カーソン氏もマクレディ氏も、各州で子育てにかかる費用をより手頃にする取り組みが行われていることを歓迎する。その一方で、連邦政府もこの問題を優先事項にするべきだと主張している。バイデン政権はコロナ禍に、子育て世帯や保育事業者の支援に乗り出したが、その予算は9月には底をつく見込みだ。もしそうなれば、子育て支援はさらに危機的状況に陥りかねないとマクレディ氏は危惧する。

子育て支援に対する考え方を変えよう

カーソン氏、マクレディ氏、スミス氏の3人が口を揃えて言うのは、子育て支援に対する国の姿勢について、考え方を変える必要があるという点だ。国民にも政治家にも、子育て支援は公益だという認識を持ってほしいと彼らは願っている。

「”あったら良いな”ではなく、労働力を強固にし、繁栄させるために必要不可欠なのだ」とマクレディ氏は訴える。

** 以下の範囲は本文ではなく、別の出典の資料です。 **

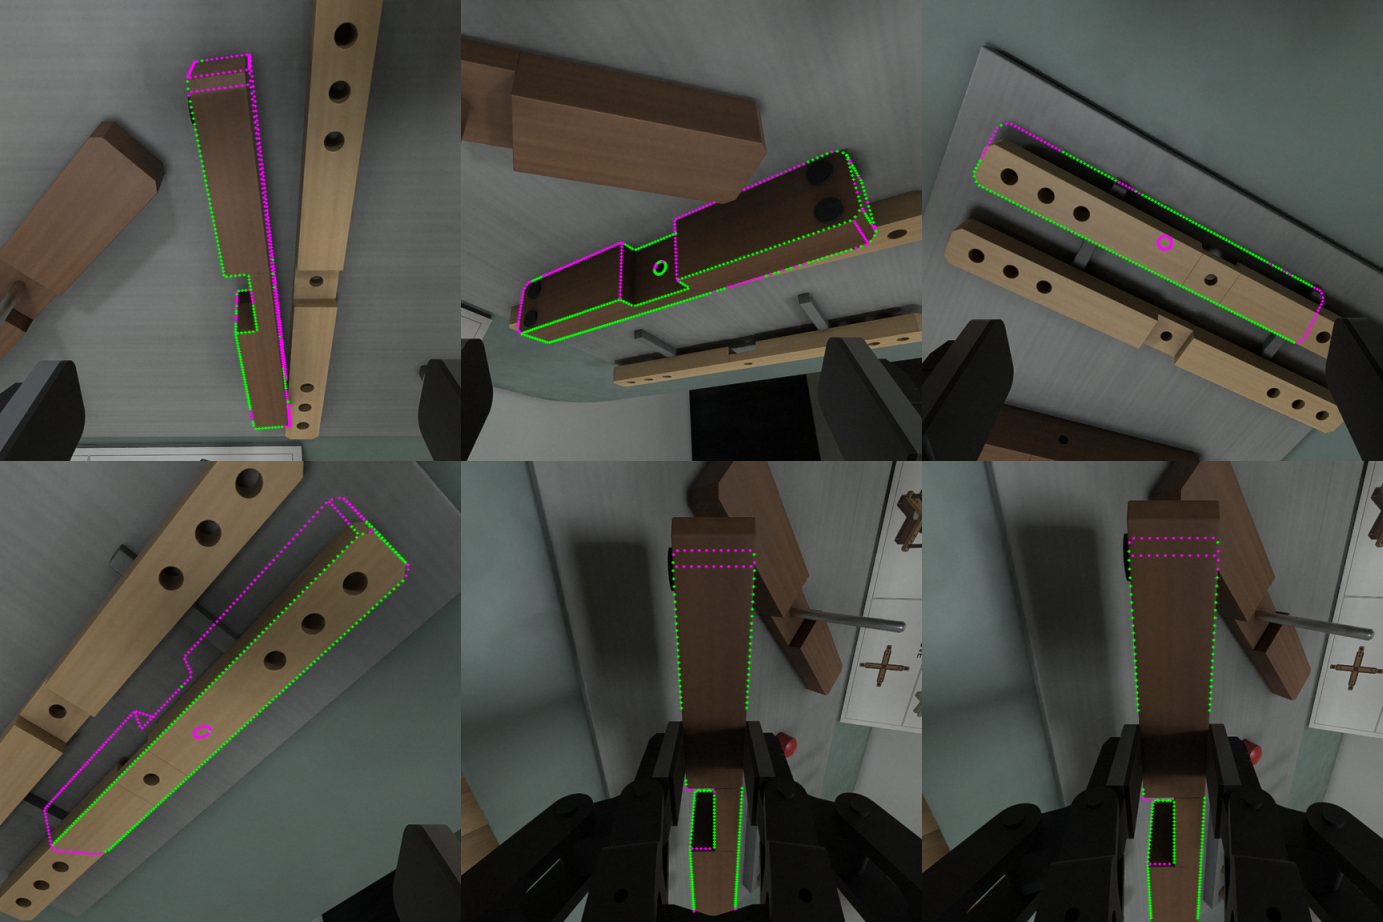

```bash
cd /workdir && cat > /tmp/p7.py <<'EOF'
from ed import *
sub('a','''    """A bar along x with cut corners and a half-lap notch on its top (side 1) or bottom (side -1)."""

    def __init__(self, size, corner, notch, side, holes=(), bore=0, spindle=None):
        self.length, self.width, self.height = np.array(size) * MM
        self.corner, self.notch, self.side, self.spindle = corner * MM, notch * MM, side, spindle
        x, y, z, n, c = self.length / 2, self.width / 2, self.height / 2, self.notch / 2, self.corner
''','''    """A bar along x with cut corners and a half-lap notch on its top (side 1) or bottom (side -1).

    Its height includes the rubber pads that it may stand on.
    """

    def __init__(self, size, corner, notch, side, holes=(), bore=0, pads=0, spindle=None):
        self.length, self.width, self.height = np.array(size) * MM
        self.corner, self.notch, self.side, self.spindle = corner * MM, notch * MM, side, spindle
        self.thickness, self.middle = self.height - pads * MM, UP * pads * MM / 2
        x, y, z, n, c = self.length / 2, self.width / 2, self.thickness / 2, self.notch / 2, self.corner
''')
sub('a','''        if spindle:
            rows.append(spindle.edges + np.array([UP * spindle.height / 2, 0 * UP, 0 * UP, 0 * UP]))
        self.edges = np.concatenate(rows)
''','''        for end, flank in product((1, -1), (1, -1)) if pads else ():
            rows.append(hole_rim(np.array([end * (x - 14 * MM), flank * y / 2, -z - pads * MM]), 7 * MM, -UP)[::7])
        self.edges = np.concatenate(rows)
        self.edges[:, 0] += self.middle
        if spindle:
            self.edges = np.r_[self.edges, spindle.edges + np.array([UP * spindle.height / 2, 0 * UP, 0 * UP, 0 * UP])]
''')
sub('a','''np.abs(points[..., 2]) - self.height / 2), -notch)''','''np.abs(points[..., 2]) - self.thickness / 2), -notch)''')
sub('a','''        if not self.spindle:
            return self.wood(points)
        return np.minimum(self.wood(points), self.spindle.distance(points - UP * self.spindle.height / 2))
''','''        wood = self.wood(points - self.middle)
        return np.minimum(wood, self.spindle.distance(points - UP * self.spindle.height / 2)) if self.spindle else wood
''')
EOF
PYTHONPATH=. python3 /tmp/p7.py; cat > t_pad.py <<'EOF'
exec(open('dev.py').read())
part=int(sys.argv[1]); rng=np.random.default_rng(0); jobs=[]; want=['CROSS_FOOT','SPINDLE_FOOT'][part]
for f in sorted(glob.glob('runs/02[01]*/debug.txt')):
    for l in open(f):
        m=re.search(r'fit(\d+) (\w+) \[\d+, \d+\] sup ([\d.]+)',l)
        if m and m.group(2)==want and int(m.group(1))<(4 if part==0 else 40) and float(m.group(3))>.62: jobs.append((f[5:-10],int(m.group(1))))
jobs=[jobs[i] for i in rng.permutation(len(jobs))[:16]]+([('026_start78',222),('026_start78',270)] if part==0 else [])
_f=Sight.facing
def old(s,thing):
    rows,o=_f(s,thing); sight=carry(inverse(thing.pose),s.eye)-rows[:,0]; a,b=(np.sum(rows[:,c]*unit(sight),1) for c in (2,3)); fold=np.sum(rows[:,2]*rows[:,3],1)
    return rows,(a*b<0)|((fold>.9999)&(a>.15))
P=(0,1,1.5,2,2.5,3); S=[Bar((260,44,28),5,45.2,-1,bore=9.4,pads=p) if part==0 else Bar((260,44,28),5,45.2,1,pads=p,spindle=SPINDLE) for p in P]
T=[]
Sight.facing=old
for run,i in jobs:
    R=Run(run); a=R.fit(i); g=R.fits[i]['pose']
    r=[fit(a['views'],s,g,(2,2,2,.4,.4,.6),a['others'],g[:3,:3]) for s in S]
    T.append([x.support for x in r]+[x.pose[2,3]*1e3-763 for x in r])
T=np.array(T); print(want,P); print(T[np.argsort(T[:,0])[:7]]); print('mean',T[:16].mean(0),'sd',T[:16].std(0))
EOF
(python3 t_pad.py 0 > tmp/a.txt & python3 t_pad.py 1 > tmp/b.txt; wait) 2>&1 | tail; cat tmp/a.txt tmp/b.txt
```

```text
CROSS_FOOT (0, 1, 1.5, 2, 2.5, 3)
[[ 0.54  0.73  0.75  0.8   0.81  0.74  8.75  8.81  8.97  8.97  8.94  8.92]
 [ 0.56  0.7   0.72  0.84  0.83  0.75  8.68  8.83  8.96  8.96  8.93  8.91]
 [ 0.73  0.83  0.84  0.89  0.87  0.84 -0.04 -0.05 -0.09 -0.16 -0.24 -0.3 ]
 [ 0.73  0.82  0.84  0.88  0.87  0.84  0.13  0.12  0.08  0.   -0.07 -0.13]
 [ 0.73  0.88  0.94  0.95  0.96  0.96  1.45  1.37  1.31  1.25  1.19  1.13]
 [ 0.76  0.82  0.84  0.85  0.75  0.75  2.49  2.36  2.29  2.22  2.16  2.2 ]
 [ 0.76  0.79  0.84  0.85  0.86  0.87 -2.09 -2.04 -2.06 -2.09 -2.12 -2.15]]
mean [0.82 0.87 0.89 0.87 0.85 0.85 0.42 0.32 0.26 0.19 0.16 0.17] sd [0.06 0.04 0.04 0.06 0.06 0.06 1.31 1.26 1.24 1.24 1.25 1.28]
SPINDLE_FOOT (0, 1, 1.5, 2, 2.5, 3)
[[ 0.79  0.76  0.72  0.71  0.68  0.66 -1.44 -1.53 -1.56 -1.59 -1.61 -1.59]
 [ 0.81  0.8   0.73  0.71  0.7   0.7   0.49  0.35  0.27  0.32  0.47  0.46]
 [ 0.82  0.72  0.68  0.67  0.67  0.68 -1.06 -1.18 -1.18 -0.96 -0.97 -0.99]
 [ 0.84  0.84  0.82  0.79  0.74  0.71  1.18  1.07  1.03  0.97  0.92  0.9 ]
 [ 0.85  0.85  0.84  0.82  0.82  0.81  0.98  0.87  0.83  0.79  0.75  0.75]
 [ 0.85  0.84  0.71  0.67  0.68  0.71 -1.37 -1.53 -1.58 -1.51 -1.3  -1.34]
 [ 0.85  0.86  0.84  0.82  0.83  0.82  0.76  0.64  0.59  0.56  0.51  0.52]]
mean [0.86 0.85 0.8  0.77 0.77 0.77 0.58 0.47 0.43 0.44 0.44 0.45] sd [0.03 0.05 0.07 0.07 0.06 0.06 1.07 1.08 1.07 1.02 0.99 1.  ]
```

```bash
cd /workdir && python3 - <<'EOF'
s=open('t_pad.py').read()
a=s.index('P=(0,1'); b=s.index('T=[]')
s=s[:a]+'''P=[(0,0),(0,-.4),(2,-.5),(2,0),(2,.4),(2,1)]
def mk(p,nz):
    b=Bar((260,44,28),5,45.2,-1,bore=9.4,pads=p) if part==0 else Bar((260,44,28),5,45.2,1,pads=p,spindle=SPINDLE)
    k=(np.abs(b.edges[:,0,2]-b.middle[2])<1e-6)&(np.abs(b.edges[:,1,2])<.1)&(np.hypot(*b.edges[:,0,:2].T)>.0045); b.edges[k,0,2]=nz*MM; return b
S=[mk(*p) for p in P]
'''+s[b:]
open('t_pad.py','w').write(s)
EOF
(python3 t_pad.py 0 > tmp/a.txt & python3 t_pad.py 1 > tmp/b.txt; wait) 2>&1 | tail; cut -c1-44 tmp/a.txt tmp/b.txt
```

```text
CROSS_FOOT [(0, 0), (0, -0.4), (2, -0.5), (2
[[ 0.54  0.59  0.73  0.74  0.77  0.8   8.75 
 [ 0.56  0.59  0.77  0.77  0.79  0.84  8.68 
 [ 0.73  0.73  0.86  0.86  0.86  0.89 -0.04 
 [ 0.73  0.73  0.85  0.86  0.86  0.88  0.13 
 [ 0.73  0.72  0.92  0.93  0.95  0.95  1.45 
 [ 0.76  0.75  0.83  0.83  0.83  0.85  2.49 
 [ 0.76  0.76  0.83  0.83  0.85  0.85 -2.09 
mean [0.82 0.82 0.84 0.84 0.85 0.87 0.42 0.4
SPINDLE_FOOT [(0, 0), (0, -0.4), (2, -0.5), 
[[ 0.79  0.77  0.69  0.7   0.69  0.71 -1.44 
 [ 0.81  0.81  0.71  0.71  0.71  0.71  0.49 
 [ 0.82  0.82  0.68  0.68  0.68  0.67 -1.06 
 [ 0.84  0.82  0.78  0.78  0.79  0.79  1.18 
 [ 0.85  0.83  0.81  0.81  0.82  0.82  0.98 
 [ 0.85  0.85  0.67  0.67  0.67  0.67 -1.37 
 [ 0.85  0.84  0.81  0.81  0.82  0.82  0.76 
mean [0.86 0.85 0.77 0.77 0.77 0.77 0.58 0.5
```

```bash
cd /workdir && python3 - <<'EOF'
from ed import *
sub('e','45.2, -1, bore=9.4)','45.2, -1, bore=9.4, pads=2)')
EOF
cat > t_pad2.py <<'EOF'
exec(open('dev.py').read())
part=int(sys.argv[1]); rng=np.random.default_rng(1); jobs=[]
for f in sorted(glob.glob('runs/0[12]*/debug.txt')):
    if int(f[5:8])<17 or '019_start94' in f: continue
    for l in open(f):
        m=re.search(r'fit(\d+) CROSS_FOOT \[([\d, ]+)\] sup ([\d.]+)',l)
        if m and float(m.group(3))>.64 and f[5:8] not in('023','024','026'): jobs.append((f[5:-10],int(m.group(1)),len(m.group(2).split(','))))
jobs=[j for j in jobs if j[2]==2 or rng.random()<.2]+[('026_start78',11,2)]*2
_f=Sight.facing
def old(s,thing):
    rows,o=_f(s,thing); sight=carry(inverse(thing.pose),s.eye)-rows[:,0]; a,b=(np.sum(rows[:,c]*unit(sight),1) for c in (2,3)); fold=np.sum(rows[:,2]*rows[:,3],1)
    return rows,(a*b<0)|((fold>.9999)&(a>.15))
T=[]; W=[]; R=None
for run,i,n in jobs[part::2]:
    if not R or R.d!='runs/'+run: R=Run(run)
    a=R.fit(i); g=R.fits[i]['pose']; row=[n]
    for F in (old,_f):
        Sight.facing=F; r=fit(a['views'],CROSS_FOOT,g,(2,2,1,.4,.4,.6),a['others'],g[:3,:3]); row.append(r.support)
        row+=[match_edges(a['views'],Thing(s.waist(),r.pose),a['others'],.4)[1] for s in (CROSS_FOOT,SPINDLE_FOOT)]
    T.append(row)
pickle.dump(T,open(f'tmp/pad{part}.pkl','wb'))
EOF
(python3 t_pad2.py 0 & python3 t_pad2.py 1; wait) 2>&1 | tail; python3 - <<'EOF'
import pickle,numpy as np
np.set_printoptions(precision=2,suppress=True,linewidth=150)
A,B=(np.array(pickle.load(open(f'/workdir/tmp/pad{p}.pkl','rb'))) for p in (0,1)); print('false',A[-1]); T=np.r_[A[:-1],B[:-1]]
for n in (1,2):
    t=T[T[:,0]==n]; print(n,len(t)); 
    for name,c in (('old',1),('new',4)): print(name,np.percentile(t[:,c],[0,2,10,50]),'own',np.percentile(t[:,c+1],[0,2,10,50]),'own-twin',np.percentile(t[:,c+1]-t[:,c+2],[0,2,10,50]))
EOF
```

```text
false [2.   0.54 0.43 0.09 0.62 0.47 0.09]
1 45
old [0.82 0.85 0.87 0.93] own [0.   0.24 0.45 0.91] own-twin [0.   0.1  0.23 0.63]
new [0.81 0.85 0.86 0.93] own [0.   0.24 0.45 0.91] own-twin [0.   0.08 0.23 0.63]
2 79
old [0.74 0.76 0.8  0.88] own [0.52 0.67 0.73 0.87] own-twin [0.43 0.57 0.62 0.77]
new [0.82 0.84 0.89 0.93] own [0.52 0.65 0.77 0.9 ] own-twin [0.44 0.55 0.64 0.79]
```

エコノミストのジェームズ・ヘックマン氏によると、アメリカは早期幼児教育に投資すると7〜10%のリターンが得られるという。親が保育料を払えない状況では、国はそれだけ大きな利益を失うことになるのだ。

子育て支援の不足は、働く女性の離職にもつながる。「黒人のシングルマザーであるために、私は政治的になり、過激になった」と話すスミス氏は、自身の経験をホームページで綴っている。「母であることは私の考え方や働き方に深く織り込まれている。どちらも心を配る、気にかける仕事なので、切り離すことはできない」

彼女は子育てやお金、仕事などの苦労をもっとオープンにする人が増えると良いと考えている。子を持つ親たちが高い保育料に圧倒され、払いきれないと包み隠さず言うことに抵抗を感じないようになることを願っている。そして、友人や隣人、親戚が可能な時には助けの手を差し伸べるようになることを期待している。このように、オープンになれる風潮と周囲の協力があれば、子育てにかかる負担がいくらか軽減されるだろうと信じている。

「実際は社会的な問題なのに、自分たちの個人的な問題だと考えてしまっている」自分と同じ問題に直面している人を見つけ、どうしたら互いに助け合えるか話してみることが大切だ。「そうすることで少しでもこの社会構造が変わっていけば」とスミス氏は願っている。